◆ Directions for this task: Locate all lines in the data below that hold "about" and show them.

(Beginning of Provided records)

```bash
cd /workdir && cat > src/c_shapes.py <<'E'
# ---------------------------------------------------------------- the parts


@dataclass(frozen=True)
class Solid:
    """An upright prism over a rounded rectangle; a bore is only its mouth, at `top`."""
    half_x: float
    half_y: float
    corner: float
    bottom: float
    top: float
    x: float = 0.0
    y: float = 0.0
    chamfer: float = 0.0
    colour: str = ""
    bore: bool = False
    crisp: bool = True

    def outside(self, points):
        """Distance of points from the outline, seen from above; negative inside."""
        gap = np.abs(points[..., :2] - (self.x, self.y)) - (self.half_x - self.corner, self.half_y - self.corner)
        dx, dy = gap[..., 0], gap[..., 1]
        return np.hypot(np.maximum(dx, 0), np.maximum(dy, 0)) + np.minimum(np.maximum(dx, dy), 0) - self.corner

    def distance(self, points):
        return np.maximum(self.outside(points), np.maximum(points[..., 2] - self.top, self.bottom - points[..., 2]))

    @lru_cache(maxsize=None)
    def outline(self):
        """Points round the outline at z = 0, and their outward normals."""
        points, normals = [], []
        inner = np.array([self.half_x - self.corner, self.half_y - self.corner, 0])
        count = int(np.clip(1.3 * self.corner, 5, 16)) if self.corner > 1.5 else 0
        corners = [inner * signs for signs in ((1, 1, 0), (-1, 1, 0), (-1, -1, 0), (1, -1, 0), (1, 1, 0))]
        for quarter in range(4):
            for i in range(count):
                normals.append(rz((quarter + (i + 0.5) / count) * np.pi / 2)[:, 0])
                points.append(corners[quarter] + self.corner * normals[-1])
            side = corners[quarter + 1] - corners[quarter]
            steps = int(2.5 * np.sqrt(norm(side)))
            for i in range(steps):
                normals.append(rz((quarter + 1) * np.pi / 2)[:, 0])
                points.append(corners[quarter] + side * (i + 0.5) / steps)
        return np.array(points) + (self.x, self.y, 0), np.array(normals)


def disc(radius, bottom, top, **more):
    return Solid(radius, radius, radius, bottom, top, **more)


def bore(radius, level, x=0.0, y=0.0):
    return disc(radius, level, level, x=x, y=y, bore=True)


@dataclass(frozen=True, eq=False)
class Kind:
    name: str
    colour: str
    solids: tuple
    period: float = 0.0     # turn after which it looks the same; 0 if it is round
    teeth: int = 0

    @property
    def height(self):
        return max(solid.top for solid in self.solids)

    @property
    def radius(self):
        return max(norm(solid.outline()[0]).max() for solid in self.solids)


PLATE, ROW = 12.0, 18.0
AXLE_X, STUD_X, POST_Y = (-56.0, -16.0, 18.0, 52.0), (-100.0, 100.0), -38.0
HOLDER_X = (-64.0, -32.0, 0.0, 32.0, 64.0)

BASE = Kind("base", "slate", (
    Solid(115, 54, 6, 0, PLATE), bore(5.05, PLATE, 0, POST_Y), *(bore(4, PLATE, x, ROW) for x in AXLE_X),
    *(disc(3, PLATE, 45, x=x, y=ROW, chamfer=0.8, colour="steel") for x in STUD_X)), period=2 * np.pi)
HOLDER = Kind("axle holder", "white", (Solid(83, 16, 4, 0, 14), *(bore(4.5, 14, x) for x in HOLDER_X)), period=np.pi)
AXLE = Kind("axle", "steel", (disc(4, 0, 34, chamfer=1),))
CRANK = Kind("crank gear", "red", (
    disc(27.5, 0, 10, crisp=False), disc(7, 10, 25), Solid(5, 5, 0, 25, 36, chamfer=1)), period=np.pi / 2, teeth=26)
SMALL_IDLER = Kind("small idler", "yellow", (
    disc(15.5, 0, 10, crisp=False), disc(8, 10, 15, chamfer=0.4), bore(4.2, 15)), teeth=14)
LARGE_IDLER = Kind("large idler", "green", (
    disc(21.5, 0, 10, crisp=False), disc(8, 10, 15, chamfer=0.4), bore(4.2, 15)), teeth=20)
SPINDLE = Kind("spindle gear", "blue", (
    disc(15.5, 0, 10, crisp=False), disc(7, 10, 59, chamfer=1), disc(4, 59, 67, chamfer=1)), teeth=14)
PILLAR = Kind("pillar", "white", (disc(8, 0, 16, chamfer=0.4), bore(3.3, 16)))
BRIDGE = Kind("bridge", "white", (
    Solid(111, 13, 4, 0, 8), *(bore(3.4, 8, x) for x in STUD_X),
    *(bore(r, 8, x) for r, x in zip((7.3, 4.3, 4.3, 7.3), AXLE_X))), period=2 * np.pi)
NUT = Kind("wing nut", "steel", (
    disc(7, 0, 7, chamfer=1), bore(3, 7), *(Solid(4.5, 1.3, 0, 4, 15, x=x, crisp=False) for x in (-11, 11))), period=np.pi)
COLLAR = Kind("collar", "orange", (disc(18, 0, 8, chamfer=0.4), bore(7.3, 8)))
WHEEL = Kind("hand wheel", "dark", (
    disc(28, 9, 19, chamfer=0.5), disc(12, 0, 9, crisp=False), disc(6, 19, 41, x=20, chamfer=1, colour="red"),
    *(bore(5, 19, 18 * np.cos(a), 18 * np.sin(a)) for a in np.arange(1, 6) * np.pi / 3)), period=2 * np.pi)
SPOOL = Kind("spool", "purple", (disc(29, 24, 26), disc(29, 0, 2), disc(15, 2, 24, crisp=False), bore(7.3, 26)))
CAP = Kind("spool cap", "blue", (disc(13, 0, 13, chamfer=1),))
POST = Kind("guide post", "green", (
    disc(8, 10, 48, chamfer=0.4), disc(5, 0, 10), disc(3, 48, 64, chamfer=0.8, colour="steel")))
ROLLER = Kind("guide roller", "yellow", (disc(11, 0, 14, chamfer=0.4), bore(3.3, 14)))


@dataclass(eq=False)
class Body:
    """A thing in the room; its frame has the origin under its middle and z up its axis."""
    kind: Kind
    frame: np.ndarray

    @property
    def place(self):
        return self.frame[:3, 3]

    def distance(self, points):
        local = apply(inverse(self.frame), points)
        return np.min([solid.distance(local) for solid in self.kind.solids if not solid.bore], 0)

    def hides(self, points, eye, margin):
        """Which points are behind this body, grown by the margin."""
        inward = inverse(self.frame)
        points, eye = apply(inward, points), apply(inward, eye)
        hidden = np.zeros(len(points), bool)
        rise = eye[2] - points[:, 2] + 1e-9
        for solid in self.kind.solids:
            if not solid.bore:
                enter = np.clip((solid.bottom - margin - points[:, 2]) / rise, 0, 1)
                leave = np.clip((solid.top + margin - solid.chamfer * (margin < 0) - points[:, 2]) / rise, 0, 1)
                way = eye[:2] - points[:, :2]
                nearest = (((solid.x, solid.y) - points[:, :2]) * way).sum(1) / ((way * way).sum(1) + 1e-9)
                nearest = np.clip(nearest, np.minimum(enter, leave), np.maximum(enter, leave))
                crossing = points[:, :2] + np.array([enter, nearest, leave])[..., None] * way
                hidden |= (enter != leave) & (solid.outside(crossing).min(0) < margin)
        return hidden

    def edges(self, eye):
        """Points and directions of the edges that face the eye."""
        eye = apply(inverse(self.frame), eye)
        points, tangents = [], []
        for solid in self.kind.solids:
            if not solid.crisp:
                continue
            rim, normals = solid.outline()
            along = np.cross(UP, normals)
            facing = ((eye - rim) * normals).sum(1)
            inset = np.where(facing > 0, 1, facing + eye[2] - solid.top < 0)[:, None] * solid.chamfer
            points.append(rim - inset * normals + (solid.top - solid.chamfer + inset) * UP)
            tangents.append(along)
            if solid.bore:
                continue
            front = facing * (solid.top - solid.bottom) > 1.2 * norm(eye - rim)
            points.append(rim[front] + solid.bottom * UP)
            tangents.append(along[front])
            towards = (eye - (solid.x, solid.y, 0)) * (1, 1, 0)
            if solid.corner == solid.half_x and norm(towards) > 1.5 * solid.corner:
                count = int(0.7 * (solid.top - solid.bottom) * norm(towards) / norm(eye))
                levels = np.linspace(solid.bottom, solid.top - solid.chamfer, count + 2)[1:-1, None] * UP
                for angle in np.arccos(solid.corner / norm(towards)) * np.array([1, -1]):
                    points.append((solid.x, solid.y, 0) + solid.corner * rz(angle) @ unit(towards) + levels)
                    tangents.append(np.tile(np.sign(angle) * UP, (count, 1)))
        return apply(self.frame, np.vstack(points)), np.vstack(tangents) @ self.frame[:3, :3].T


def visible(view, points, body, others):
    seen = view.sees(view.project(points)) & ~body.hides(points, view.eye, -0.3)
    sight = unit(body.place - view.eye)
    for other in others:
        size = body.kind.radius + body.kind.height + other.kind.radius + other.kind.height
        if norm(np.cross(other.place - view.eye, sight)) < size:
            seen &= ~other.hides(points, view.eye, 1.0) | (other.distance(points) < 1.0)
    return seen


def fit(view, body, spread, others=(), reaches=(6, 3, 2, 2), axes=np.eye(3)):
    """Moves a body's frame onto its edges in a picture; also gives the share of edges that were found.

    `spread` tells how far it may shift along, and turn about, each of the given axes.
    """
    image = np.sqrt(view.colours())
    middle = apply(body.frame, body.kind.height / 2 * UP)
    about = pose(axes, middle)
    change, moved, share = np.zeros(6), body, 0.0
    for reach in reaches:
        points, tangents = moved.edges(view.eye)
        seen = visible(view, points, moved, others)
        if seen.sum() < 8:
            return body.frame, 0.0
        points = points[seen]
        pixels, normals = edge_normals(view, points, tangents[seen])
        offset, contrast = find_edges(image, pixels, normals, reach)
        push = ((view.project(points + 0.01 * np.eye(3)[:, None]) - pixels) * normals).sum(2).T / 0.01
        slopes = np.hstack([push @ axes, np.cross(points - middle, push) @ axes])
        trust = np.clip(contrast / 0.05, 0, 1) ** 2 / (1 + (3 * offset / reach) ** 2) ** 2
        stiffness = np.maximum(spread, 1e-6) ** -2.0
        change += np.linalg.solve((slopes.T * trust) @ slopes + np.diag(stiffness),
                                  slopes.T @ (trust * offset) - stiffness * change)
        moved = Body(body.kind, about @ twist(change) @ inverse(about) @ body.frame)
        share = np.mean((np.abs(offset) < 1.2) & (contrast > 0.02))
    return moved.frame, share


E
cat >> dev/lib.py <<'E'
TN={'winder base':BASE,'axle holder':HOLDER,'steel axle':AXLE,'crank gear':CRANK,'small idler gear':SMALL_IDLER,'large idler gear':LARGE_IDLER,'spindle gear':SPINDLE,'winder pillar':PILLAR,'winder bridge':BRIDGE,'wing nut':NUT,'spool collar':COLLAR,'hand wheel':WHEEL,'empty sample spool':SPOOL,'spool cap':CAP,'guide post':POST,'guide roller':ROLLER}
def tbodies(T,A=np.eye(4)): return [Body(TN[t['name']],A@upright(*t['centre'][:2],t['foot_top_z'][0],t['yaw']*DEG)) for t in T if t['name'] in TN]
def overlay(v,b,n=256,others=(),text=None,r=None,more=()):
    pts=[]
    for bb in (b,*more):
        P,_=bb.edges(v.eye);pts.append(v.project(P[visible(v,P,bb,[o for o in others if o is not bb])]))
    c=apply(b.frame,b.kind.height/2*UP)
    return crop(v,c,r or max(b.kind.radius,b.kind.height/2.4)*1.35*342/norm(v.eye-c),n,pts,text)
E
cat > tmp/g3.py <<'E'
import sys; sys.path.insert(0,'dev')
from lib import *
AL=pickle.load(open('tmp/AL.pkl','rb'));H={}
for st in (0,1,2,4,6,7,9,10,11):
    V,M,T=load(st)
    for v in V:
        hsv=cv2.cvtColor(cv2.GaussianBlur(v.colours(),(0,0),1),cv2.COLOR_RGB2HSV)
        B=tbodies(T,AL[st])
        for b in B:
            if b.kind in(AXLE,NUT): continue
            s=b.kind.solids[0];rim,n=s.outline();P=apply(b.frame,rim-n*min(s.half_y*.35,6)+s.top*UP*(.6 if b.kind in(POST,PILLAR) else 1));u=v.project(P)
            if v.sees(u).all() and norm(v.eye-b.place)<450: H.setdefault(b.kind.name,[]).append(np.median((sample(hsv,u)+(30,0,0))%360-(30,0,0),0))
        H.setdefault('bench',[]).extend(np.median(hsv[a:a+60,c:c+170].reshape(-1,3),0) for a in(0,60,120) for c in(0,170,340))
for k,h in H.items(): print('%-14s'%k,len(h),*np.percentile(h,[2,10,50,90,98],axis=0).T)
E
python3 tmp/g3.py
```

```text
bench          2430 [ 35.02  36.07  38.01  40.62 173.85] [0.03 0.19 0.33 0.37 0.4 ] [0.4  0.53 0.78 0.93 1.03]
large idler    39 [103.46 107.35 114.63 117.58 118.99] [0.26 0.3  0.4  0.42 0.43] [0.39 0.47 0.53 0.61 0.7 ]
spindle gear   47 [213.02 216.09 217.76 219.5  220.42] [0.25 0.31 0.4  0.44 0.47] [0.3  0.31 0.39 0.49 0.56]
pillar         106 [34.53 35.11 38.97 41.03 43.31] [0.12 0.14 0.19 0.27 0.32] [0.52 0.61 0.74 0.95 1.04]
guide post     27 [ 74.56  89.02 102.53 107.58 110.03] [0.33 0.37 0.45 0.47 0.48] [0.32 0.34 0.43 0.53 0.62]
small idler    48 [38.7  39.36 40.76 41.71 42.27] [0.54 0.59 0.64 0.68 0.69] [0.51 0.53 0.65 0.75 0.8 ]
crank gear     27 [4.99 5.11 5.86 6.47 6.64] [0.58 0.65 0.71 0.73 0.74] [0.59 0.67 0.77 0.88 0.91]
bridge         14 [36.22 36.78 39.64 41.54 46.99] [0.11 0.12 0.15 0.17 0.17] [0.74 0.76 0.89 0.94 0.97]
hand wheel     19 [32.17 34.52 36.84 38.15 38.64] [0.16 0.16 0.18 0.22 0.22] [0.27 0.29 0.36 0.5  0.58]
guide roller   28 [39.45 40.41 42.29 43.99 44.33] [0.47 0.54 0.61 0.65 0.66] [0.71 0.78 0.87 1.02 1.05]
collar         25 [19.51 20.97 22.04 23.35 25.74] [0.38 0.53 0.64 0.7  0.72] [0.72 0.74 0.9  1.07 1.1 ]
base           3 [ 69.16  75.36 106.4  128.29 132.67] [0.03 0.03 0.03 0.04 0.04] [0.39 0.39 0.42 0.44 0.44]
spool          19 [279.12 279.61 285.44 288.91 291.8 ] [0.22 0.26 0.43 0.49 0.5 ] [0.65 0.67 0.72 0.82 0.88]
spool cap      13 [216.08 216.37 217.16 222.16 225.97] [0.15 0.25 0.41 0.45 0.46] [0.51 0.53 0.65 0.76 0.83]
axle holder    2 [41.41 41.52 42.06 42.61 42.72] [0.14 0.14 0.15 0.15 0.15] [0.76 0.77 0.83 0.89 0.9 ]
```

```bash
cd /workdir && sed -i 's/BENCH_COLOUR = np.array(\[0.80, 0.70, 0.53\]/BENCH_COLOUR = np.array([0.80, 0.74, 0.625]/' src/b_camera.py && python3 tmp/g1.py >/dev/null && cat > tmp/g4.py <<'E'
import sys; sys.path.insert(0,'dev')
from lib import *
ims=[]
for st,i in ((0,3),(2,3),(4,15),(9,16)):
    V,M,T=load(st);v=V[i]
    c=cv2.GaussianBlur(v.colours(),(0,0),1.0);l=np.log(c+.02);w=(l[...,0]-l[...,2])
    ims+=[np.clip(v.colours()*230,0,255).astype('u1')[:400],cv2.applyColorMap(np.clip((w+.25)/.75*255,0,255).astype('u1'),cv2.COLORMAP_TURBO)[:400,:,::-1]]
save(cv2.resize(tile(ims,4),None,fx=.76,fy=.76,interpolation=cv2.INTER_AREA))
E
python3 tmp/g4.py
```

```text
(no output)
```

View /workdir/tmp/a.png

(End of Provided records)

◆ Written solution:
    `spread` tells how far it may shift along, and turn about, each of the given axes.
    about = pose(axes, middle)
        moved = Body(body.kind, about @ twist(change) @ inverse(about) @ body.frame)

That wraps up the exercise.